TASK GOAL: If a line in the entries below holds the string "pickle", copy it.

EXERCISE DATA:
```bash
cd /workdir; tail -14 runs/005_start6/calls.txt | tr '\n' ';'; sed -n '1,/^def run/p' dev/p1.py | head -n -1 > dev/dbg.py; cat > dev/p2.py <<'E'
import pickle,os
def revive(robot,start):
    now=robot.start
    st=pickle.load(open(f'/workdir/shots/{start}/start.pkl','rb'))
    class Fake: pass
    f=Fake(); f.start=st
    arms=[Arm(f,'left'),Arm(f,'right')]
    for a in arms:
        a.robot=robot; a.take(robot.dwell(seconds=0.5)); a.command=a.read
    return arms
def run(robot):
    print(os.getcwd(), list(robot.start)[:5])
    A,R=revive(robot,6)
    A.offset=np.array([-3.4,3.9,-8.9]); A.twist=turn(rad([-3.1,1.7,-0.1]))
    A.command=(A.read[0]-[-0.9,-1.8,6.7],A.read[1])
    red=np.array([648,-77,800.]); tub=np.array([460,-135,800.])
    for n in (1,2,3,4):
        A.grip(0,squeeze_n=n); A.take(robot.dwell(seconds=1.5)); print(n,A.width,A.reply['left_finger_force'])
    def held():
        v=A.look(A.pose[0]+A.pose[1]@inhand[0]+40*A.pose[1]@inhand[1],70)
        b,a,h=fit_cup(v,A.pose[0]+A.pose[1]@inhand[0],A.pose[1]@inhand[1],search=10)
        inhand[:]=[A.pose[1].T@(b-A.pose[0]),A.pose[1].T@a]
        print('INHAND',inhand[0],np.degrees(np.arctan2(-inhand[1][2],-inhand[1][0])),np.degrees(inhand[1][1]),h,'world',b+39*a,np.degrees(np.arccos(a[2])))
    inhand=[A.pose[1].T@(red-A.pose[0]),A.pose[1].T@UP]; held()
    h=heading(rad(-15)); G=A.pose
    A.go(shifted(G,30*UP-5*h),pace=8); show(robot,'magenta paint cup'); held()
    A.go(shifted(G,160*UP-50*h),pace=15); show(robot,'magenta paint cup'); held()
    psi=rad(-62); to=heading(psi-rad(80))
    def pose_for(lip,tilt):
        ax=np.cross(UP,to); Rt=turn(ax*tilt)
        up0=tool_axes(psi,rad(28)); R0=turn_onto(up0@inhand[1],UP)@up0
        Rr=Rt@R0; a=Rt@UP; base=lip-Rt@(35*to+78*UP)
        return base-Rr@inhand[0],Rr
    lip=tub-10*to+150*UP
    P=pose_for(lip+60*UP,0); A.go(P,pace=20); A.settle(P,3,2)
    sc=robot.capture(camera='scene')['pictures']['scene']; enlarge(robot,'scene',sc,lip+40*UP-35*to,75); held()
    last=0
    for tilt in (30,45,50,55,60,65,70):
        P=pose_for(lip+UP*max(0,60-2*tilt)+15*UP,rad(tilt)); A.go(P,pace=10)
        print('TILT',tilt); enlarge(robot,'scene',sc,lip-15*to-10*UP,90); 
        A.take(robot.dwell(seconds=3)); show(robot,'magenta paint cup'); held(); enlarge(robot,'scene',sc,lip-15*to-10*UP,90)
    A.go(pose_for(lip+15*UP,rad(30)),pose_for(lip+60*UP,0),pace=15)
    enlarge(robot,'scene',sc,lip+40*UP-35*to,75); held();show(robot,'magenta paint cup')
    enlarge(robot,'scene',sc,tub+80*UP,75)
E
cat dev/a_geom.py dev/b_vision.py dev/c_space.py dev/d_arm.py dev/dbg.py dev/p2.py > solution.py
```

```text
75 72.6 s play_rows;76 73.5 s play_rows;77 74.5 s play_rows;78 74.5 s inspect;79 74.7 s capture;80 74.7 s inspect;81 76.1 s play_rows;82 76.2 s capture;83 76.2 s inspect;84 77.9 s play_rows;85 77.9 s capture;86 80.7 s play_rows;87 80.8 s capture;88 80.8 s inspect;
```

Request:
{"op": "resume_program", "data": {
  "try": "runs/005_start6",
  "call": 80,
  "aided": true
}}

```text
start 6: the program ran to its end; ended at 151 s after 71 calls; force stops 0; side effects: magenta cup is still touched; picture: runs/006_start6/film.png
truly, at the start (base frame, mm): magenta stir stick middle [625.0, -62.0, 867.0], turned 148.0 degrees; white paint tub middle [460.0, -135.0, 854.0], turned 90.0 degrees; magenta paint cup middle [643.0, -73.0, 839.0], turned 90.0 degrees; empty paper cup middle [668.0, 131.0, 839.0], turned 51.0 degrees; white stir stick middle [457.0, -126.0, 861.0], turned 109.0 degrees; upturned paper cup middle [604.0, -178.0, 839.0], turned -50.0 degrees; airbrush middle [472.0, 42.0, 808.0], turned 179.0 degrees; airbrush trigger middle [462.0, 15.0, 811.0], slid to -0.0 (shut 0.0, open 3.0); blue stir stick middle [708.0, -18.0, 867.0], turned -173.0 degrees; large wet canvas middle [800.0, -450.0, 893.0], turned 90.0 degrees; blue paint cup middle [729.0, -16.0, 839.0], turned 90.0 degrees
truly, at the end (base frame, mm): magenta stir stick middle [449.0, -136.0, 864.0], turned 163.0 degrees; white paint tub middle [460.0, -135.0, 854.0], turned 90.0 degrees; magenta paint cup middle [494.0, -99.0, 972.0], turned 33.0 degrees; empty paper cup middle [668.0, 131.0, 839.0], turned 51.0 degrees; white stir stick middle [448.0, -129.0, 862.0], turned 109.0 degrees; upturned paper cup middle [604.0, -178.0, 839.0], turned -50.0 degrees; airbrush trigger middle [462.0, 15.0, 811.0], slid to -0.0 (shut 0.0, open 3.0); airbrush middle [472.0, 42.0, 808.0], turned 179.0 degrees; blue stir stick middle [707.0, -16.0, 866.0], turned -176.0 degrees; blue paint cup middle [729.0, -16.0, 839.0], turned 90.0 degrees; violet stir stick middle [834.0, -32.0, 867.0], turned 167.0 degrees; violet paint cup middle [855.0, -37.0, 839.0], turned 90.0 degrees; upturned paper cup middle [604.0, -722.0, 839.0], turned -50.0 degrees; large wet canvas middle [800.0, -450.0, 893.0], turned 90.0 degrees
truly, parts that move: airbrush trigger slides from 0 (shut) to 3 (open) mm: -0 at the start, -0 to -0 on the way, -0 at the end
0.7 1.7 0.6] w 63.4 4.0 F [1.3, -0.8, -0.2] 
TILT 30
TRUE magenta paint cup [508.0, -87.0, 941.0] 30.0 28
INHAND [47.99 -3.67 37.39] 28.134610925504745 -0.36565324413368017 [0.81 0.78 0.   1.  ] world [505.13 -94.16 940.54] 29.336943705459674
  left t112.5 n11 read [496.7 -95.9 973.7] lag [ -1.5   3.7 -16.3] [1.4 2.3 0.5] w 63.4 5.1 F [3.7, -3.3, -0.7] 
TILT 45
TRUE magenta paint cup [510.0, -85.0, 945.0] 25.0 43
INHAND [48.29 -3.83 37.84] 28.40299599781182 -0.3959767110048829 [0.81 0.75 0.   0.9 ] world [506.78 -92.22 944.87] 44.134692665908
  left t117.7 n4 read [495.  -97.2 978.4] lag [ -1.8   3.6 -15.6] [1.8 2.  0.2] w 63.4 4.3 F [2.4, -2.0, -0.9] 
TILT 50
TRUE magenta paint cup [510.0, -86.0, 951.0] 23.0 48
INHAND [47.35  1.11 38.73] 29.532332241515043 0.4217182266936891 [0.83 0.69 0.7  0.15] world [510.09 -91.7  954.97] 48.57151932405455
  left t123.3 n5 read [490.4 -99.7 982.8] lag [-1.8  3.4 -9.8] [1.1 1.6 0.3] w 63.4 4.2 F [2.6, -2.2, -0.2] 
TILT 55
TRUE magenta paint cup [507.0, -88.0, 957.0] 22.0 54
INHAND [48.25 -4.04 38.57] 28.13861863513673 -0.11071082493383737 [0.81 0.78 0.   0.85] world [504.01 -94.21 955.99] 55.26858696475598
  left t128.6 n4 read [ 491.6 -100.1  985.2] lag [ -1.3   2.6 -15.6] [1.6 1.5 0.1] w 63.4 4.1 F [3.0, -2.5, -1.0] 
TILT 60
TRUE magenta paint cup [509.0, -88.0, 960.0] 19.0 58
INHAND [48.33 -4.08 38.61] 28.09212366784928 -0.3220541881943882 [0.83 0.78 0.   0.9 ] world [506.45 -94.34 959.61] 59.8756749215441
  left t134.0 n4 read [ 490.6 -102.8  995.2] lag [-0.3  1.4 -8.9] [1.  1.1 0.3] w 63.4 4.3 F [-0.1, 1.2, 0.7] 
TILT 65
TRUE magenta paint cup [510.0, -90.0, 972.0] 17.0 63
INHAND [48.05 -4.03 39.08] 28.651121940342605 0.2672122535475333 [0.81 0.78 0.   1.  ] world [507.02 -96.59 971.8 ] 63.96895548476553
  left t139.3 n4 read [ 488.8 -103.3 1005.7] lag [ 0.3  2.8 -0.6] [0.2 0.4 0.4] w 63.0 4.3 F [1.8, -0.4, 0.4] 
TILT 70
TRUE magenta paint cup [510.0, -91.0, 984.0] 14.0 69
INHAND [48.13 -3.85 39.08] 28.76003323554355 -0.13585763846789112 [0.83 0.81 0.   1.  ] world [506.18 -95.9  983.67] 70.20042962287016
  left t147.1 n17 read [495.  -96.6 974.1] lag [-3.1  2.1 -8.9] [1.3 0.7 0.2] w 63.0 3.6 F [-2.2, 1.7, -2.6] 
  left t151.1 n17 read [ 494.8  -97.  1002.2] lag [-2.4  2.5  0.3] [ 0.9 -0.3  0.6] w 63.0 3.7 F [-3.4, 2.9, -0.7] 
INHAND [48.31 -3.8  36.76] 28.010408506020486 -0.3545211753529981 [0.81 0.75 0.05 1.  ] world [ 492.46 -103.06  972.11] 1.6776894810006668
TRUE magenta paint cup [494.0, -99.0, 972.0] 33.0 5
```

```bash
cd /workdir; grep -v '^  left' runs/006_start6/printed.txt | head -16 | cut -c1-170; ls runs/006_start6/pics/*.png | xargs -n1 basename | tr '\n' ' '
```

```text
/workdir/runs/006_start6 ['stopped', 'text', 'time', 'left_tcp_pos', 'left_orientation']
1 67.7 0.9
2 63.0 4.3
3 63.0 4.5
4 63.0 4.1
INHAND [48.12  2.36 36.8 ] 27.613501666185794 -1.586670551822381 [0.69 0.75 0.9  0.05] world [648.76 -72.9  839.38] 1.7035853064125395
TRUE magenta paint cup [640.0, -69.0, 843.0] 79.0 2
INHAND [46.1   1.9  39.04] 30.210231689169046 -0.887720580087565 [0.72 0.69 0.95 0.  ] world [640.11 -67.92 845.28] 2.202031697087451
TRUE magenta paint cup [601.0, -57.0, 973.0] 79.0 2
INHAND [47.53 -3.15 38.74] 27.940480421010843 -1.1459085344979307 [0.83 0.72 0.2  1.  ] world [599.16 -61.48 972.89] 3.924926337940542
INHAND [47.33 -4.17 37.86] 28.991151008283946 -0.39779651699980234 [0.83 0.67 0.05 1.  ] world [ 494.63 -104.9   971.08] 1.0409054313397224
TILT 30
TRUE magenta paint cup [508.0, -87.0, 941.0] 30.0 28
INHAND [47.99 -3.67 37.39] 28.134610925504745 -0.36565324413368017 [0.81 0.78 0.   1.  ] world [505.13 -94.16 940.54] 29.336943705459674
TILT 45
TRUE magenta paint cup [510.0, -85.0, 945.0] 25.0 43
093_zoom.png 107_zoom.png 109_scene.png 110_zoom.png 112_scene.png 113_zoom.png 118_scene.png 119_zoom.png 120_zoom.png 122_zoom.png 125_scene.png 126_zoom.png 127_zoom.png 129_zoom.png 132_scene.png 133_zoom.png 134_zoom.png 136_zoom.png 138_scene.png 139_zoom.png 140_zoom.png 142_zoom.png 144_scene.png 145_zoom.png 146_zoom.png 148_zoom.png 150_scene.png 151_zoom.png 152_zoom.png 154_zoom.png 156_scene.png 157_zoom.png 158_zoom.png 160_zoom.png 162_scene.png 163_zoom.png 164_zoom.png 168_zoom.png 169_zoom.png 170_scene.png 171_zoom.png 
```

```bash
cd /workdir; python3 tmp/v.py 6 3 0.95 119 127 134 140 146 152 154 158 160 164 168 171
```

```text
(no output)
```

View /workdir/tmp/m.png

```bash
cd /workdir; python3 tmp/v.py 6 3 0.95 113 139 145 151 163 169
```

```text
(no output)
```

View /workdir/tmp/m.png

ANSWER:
import pickle,os
    st=pickle.load(open(f'/workdir/shots/{start}/start.pkl','rb'))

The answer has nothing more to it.